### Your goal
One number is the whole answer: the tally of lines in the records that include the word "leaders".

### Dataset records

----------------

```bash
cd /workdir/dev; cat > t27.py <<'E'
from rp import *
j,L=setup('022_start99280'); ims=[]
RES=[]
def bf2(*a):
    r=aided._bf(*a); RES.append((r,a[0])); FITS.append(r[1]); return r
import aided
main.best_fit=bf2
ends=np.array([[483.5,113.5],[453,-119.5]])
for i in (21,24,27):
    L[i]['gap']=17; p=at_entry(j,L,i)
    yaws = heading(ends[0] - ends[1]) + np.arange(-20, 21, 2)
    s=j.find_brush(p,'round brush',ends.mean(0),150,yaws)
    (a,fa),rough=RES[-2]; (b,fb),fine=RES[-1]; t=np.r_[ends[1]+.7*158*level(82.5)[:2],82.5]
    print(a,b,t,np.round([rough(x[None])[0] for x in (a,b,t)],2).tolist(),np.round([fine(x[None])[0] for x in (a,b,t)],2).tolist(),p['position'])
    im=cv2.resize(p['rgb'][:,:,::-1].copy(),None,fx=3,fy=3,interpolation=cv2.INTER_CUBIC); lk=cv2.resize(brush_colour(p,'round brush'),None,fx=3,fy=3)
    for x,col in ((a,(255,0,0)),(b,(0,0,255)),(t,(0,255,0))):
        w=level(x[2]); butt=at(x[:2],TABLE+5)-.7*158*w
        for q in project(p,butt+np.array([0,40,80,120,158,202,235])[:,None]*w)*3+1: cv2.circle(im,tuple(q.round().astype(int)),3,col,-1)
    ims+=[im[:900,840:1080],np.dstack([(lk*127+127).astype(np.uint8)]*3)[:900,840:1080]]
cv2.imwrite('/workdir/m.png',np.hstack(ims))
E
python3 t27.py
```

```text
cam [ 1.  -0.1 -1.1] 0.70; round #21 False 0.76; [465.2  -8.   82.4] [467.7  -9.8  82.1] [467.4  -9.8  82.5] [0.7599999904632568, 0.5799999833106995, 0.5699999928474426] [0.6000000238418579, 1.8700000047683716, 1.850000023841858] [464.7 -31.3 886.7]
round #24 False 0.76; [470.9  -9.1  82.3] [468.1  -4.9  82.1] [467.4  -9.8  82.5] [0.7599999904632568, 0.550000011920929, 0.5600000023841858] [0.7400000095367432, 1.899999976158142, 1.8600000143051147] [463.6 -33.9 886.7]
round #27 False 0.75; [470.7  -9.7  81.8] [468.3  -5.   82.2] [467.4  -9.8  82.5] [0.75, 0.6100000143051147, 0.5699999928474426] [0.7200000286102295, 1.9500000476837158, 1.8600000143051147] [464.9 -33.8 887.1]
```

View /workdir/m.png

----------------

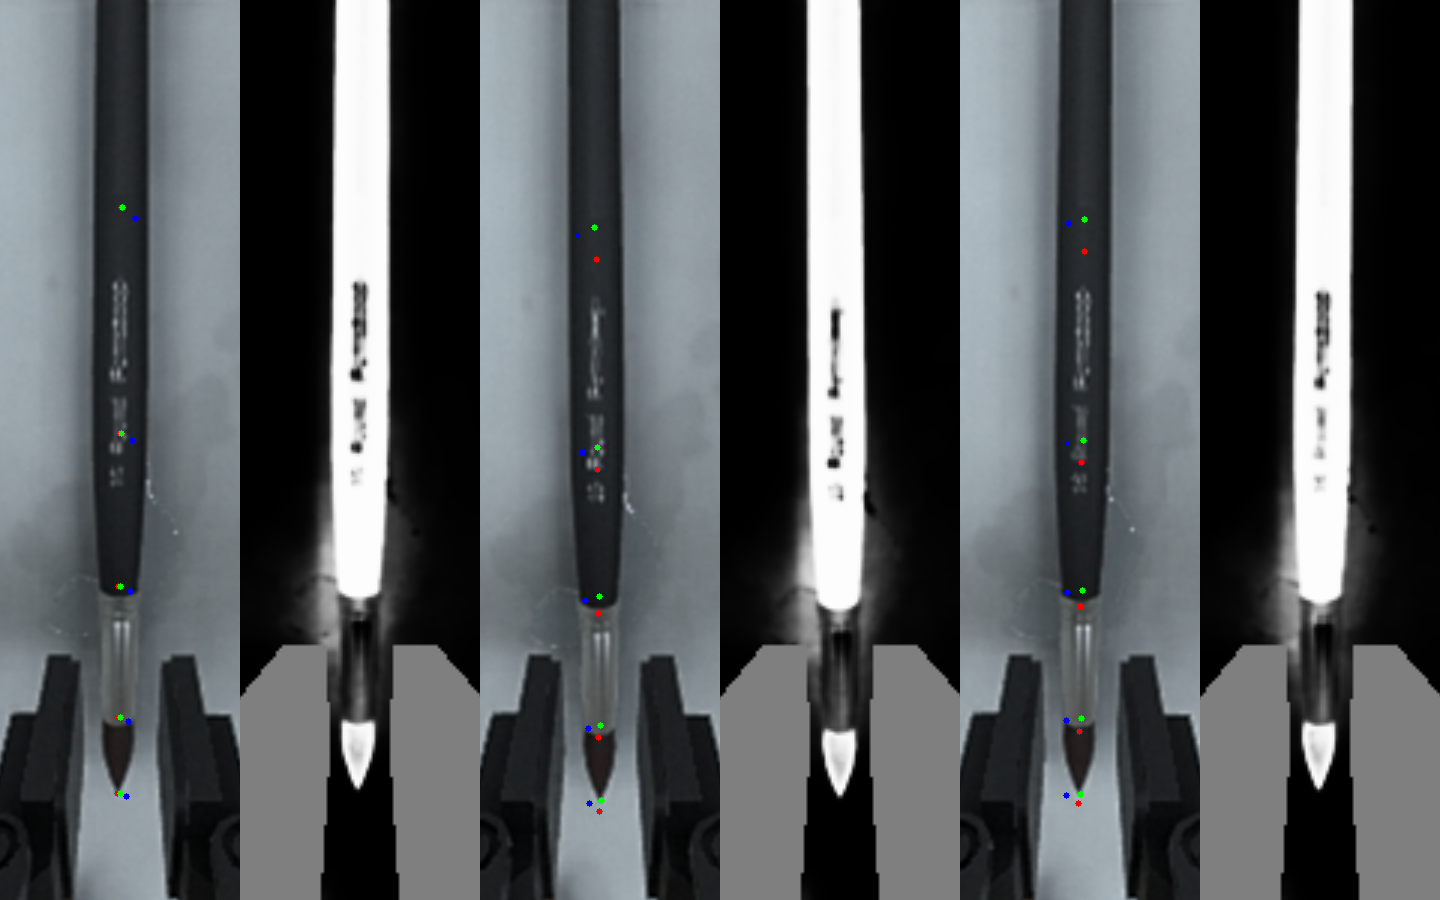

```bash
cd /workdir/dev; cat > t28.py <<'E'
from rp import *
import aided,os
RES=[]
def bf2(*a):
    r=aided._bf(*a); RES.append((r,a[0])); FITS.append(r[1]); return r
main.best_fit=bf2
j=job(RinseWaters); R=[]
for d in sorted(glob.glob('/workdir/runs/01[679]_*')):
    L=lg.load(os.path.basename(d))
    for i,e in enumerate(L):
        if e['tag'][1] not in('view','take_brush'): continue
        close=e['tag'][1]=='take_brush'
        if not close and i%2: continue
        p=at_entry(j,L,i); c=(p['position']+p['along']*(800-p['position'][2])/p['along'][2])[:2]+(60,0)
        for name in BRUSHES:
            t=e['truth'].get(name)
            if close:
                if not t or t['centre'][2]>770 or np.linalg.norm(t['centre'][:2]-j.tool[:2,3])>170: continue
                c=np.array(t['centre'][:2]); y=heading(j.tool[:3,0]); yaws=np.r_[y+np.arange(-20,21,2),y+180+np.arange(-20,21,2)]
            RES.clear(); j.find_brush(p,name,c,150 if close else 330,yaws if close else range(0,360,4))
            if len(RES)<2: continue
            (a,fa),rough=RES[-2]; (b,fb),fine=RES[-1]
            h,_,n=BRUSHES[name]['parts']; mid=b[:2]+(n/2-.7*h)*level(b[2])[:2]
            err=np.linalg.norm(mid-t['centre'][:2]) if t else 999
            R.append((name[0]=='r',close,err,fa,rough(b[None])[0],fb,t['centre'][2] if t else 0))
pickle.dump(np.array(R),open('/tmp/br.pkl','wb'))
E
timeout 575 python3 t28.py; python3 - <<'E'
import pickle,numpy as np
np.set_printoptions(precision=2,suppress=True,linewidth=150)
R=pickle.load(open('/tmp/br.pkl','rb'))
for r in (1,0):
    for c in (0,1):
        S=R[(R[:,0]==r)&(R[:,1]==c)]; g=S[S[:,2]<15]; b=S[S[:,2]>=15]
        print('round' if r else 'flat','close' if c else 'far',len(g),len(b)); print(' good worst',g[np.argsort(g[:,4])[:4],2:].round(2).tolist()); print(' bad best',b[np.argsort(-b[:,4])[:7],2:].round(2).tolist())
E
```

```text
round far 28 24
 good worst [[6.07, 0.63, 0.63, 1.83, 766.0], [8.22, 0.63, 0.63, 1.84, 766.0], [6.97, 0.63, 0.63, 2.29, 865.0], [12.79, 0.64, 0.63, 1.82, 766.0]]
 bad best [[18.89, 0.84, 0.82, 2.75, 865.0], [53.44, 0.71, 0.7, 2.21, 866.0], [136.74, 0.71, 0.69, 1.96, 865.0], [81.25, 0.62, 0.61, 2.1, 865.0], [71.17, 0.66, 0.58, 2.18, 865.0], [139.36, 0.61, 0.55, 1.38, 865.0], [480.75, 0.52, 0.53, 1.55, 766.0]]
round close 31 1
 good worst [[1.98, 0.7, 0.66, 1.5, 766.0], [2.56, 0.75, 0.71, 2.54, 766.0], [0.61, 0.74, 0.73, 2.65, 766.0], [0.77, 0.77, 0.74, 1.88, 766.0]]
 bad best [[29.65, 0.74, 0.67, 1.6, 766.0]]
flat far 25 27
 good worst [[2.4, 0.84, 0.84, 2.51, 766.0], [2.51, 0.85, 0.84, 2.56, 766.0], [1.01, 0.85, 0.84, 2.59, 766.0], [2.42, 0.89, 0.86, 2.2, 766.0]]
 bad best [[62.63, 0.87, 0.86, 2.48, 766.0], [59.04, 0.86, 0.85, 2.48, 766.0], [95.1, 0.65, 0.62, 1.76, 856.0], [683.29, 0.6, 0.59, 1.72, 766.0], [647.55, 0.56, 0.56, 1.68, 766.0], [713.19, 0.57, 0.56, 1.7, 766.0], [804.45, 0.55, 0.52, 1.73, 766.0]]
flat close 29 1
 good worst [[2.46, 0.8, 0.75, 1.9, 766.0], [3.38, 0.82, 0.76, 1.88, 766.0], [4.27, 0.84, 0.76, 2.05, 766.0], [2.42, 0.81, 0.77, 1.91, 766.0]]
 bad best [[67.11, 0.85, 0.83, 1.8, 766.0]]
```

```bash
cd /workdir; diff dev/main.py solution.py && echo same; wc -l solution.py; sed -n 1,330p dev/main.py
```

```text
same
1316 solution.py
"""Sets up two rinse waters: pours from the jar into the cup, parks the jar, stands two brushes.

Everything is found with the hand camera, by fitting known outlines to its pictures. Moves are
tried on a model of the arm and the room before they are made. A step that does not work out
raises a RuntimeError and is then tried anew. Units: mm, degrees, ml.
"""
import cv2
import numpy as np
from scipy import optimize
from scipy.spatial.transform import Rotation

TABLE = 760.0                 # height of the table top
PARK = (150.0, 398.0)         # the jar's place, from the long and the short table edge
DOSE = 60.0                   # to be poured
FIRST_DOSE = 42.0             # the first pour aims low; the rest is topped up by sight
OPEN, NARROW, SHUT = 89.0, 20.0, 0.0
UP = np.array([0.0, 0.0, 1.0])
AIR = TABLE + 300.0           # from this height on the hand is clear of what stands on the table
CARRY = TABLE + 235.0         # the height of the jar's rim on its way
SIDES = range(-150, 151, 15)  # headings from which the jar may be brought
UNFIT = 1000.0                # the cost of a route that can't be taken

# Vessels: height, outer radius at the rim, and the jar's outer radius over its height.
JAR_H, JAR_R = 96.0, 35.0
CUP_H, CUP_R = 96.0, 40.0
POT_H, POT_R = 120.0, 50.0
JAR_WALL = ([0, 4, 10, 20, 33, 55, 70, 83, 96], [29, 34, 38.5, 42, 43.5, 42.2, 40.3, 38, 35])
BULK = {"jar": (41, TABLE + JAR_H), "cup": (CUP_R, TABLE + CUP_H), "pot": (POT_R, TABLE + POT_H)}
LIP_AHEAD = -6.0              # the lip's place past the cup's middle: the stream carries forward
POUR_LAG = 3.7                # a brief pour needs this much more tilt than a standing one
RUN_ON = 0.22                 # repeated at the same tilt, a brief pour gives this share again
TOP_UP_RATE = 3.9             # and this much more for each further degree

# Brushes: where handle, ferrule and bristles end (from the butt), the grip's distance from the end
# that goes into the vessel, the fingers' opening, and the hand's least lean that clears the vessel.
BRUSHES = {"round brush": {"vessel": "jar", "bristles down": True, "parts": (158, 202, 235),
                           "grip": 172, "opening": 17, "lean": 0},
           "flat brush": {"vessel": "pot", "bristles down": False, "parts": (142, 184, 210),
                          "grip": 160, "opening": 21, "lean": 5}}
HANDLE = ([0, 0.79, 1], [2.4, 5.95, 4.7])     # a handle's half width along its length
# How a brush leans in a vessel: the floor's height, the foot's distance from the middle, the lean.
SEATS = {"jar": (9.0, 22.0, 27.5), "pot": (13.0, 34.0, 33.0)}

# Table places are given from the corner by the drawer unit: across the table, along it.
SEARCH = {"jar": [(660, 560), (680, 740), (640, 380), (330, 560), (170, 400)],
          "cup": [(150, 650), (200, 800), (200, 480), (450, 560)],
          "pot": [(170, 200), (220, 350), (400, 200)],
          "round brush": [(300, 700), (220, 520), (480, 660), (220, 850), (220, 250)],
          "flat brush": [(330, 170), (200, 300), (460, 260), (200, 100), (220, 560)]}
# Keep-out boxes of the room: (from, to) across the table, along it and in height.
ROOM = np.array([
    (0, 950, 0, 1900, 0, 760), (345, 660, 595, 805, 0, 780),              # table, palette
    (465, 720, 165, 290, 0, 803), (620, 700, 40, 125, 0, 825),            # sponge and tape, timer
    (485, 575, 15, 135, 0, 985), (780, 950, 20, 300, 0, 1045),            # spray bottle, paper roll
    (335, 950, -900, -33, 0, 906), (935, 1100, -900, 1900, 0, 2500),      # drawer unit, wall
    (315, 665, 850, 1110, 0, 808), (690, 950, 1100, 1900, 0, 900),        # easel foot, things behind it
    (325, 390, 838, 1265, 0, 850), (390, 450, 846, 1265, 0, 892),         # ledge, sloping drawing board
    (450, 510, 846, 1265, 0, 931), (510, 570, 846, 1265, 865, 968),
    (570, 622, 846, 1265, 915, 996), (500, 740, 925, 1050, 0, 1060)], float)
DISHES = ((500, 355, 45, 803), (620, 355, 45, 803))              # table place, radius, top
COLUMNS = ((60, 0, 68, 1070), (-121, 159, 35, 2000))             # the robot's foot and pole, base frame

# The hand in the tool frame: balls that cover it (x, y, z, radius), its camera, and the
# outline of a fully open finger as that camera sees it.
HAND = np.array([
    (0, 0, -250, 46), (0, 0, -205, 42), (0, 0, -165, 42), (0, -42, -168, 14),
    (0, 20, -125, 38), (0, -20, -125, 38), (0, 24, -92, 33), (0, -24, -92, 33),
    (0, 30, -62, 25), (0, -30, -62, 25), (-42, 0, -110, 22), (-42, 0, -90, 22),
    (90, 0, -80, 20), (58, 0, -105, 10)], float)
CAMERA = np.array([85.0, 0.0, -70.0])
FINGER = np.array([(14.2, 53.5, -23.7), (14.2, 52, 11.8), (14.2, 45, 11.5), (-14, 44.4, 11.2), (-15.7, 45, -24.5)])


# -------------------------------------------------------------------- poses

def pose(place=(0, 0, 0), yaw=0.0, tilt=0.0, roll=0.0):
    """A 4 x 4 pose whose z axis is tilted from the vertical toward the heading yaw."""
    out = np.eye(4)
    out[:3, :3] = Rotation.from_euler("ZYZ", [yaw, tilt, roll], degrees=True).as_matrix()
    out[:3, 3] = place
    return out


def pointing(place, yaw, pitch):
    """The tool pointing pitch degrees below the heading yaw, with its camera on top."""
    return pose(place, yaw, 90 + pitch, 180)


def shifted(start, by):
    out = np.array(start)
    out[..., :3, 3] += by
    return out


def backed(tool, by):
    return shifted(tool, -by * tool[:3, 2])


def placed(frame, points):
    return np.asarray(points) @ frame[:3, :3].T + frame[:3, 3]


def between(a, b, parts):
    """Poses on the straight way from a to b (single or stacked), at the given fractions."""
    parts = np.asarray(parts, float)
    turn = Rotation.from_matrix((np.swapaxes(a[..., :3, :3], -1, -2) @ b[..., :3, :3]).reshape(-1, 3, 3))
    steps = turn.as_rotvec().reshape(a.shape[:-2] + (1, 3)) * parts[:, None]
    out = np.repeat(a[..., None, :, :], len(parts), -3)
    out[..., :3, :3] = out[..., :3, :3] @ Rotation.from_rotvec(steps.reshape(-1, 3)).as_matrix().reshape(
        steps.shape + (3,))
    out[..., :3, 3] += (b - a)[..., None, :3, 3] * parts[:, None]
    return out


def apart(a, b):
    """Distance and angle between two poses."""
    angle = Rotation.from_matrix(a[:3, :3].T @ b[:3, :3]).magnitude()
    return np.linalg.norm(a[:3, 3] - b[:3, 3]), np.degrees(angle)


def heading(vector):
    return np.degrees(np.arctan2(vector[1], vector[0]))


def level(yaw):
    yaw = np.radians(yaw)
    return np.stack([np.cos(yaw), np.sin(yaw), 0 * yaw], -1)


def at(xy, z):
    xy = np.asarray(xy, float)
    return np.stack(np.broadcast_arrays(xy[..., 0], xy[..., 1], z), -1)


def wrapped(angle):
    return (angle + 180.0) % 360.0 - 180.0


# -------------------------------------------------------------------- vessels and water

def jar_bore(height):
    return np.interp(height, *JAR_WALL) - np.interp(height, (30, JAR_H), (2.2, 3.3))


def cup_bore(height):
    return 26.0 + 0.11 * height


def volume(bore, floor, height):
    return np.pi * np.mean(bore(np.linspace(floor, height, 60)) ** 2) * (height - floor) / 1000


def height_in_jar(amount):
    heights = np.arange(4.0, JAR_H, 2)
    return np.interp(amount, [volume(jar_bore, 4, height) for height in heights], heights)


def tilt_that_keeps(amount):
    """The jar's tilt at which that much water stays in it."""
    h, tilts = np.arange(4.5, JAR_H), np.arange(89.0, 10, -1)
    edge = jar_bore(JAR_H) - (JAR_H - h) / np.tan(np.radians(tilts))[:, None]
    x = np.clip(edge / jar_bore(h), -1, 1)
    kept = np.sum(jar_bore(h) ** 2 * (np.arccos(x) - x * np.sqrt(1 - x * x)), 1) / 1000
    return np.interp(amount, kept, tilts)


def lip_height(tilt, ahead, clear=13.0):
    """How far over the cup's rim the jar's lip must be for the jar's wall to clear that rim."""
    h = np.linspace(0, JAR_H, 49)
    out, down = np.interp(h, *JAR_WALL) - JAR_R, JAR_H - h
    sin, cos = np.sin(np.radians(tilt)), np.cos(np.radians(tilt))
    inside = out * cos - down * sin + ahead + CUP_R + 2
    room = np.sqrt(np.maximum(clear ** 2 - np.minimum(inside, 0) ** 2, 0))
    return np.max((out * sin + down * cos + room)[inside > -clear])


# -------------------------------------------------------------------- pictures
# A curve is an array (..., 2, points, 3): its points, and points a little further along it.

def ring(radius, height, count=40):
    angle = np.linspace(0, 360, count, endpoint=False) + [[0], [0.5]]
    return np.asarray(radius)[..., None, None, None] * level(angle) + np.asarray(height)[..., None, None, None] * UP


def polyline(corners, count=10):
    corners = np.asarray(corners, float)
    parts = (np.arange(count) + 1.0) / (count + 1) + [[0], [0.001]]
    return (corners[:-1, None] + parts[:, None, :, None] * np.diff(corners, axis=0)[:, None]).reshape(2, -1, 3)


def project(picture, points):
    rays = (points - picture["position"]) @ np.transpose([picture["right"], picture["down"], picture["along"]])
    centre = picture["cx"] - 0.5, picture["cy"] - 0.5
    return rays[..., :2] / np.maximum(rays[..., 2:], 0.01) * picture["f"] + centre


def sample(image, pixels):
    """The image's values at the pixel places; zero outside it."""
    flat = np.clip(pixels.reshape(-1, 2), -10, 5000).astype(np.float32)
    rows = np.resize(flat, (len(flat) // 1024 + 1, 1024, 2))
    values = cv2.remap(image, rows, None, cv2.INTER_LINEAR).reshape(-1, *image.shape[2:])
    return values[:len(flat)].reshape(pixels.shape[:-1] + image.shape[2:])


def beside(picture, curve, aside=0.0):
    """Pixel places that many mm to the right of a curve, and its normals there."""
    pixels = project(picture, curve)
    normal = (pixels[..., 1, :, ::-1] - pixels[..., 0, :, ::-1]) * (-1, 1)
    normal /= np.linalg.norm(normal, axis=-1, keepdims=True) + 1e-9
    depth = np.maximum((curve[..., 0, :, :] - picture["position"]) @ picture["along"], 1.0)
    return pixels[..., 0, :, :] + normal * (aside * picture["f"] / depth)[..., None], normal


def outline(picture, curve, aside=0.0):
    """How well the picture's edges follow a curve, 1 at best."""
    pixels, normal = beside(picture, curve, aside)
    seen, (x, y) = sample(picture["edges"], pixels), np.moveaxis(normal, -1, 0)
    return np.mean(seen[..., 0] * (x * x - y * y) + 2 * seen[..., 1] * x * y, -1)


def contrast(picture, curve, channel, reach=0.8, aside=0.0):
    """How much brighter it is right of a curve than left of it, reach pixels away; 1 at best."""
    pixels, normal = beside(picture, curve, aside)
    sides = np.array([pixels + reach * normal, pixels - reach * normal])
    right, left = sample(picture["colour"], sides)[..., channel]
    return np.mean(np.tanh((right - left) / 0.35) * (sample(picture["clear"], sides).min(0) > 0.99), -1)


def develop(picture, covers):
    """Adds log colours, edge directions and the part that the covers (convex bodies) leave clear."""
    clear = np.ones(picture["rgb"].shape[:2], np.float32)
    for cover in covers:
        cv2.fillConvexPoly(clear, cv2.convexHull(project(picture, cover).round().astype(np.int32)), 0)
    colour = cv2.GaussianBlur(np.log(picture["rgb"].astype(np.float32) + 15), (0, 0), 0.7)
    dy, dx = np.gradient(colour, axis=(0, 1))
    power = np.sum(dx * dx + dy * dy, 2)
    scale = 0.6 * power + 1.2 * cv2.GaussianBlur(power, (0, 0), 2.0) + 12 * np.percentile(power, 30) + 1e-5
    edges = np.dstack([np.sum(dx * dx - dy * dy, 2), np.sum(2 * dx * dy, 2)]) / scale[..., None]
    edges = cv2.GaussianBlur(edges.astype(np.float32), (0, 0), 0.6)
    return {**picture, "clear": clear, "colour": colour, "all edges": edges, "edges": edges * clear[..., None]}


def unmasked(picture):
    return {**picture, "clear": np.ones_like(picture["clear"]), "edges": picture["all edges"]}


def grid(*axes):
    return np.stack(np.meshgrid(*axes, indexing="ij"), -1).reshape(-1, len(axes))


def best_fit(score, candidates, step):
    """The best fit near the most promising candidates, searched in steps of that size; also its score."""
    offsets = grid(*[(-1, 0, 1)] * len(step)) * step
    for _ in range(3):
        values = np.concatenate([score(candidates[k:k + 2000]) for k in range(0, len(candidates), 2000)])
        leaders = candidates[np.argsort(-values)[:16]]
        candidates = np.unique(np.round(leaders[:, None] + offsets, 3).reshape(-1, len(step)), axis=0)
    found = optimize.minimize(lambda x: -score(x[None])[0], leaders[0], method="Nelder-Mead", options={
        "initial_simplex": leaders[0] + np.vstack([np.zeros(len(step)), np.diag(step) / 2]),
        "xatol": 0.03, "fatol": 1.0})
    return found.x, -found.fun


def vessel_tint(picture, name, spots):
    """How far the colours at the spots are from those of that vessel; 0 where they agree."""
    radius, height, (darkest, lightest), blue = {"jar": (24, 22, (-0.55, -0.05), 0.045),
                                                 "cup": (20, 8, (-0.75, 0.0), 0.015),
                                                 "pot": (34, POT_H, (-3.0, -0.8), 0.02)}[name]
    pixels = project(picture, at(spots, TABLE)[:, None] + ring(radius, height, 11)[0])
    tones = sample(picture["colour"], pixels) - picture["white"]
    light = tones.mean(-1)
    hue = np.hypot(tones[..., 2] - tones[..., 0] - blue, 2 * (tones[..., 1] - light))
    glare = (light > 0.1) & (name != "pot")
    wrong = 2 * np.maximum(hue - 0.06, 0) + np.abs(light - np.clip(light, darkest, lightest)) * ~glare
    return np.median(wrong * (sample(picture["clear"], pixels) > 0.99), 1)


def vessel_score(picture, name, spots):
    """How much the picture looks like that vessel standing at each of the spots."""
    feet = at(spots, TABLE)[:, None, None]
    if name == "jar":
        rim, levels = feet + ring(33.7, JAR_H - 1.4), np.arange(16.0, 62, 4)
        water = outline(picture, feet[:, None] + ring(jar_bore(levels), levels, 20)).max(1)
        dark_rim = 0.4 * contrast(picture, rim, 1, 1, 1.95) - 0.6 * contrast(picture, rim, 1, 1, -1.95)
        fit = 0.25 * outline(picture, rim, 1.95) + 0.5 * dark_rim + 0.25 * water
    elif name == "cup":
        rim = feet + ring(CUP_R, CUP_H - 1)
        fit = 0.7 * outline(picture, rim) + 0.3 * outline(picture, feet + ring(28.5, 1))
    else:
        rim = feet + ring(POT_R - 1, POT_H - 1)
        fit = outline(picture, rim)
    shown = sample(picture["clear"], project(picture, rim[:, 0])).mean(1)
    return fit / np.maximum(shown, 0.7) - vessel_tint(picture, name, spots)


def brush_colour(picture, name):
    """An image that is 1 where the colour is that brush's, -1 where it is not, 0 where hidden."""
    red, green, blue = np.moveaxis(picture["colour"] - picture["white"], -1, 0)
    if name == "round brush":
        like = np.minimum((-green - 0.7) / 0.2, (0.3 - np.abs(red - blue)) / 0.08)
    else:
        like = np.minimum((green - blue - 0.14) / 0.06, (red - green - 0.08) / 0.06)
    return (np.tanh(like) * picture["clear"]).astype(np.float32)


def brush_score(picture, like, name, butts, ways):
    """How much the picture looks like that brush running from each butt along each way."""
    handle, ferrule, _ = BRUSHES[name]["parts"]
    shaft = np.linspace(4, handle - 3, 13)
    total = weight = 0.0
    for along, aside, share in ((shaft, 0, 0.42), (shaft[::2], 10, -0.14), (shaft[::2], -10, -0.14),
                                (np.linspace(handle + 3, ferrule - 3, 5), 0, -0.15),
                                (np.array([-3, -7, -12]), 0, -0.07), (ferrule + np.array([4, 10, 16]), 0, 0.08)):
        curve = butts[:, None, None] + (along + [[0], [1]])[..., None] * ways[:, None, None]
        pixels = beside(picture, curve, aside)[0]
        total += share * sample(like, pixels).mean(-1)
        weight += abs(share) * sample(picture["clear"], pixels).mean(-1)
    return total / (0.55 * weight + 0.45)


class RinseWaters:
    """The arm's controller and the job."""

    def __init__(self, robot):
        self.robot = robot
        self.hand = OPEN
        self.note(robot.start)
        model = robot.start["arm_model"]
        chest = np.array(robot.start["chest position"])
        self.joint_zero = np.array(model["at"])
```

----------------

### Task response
4